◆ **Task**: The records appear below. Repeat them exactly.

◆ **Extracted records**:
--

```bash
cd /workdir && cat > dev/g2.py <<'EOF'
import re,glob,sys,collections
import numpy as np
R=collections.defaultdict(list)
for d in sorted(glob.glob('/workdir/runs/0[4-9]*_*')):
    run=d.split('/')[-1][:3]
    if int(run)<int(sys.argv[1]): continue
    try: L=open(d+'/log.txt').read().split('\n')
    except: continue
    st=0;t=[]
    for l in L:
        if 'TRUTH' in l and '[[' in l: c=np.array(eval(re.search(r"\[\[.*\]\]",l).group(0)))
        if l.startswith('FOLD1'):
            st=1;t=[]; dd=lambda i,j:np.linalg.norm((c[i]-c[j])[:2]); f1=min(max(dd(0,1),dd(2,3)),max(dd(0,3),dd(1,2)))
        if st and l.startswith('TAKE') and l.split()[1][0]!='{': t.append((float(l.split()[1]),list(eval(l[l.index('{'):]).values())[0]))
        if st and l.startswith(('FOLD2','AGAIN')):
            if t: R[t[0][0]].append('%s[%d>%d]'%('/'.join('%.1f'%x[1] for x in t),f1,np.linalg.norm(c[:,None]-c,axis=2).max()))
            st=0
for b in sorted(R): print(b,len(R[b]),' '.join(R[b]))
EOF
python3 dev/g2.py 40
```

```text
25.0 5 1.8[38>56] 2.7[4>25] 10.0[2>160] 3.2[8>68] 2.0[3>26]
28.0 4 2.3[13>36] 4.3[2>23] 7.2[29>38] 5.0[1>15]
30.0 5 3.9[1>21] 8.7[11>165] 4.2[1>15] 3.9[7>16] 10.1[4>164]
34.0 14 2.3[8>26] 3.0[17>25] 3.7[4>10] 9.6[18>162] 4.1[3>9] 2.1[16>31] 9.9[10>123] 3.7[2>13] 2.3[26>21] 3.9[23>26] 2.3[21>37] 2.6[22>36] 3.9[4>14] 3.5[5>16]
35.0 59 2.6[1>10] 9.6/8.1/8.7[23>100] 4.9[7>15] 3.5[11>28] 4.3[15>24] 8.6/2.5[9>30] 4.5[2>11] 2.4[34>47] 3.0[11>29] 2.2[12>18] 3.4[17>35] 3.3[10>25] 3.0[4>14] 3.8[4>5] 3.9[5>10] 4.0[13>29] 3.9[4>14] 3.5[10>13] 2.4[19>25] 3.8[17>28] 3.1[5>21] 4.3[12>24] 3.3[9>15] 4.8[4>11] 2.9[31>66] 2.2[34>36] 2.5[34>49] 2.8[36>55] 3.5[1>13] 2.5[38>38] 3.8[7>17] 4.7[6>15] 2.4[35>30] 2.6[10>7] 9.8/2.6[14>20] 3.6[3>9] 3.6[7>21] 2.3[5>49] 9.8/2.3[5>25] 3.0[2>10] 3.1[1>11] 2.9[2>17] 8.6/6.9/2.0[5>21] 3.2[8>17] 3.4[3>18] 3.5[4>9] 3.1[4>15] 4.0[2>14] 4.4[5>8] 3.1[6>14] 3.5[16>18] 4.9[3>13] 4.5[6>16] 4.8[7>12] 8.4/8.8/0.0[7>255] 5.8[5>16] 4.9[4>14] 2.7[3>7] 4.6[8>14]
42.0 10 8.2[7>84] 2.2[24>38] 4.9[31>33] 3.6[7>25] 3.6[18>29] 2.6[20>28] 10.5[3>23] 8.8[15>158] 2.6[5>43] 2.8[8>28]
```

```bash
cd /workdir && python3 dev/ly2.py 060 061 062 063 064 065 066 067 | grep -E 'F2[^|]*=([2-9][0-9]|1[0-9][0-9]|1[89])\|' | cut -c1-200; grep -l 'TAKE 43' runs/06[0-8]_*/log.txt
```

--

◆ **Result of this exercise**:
```bash
cd /workdir && cat > dev/g2.py <<'EOF'
import re,glob,sys,collections
import numpy as np
R=collections.defaultdict(list)
for d in sorted(glob.glob('/workdir/runs/0[4-9]*_*')):
    run=d.split('/')[-1][:3]
    if int(run)<int(sys.argv[1]): continue
    try: L=open(d+'/log.txt').read().split('\n')
    except: continue
    st=0;t=[]
    for l in L:
        if 'TRUTH' in l and '[[' in l: c=np.array(eval(re.search(r"\[\[.*\]\]",l).group(0)))
        if l.startswith('FOLD1'):
            st=1;t=[]; dd=lambda i,j:np.linalg.norm((c[i]-c[j])[:2]); f1=min(max(dd(0,1),dd(2,3)),max(dd(0,3),dd(1,2)))
        if st and l.startswith('TAKE') and l.split()[1][0]!='{': t.append((float(l.split()[1]),list(eval(l[l.index('{'):]).values())[0]))
        if st and l.startswith(('FOLD2','AGAIN')):
            if t: R[t[0][0]].append('%s[%d>%d]'%('/'.join('%.1f'%x[1] for x in t),f1,np.linalg.norm(c[:,None]-c,axis=2).max()))
            st=0
for b in sorted(R): print(b,len(R[b]),' '.join(R[b]))
EOF
python3 dev/g2.py 40
```

```text
25.0 5 1.8[38>56] 2.7[4>25] 10.0[2>160] 3.2[8>68] 2.0[3>26]
28.0 4 2.3[13>36] 4.3[2>23] 7.2[29>38] 5.0[1>15]
30.0 5 3.9[1>21] 8.7[11>165] 4.2[1>15] 3.9[7>16] 10.1[4>164]
34.0 14 2.3[8>26] 3.0[17>25] 3.7[4>10] 9.6[18>162] 4.1[3>9] 2.1[16>31] 9.9[10>123] 3.7[2>13] 2.3[26>21] 3.9[23>26] 2.3[21>37] 2.6[22>36] 3.9[4>14] 3.5[5>16]
35.0 59 2.6[1>10] 9.6/8.1/8.7[23>100] 4.9[7>15] 3.5[11>28] 4.3[15>24] 8.6/2.5[9>30] 4.5[2>11] 2.4[34>47] 3.0[11>29] 2.2[12>18] 3.4[17>35] 3.3[10>25] 3.0[4>14] 3.8[4>5] 3.9[5>10] 4.0[13>29] 3.9[4>14] 3.5[10>13] 2.4[19>25] 3.8[17>28] 3.1[5>21] 4.3[12>24] 3.3[9>15] 4.8[4>11] 2.9[31>66] 2.2[34>36] 2.5[34>49] 2.8[36>55] 3.5[1>13] 2.5[38>38] 3.8[7>17] 4.7[6>15] 2.4[35>30] 2.6[10>7] 9.8/2.6[14>20] 3.6[3>9] 3.6[7>21] 2.3[5>49] 9.8/2.3[5>25] 3.0[2>10] 3.1[1>11] 2.9[2>17] 8.6/6.9/2.0[5>21] 3.2[8>17] 3.4[3>18] 3.5[4>9] 3.1[4>15] 4.0[2>14] 4.4[5>8] 3.1[6>14] 3.5[16>18] 4.9[3>13] 4.5[6>16] 4.8[7>12] 8.4/8.8/0.0[7>255] 5.8[5>16] 4.9[4>14] 2.7[3>7] 4.6[8>14]
42.0 10 8.2[7>84] 2.2[24>38] 4.9[31>33] 3.6[7>25] 3.6[18>29] 2.6[20>28] 10.5[3>23] 8.8[15>158] 2.6[5>43] 2.8[8>28]
```

```bash
cd /workdir && python3 dev/ly2.py 060 061 062 063 064 065 066 067 | grep -E 'F2[^|]*=([2-9][0-9]|1[0-9][0-9]|1[89])\|' | cut -c1-200; grep -l 'TAKE 43' runs/06[0-8]_*/log.txt
```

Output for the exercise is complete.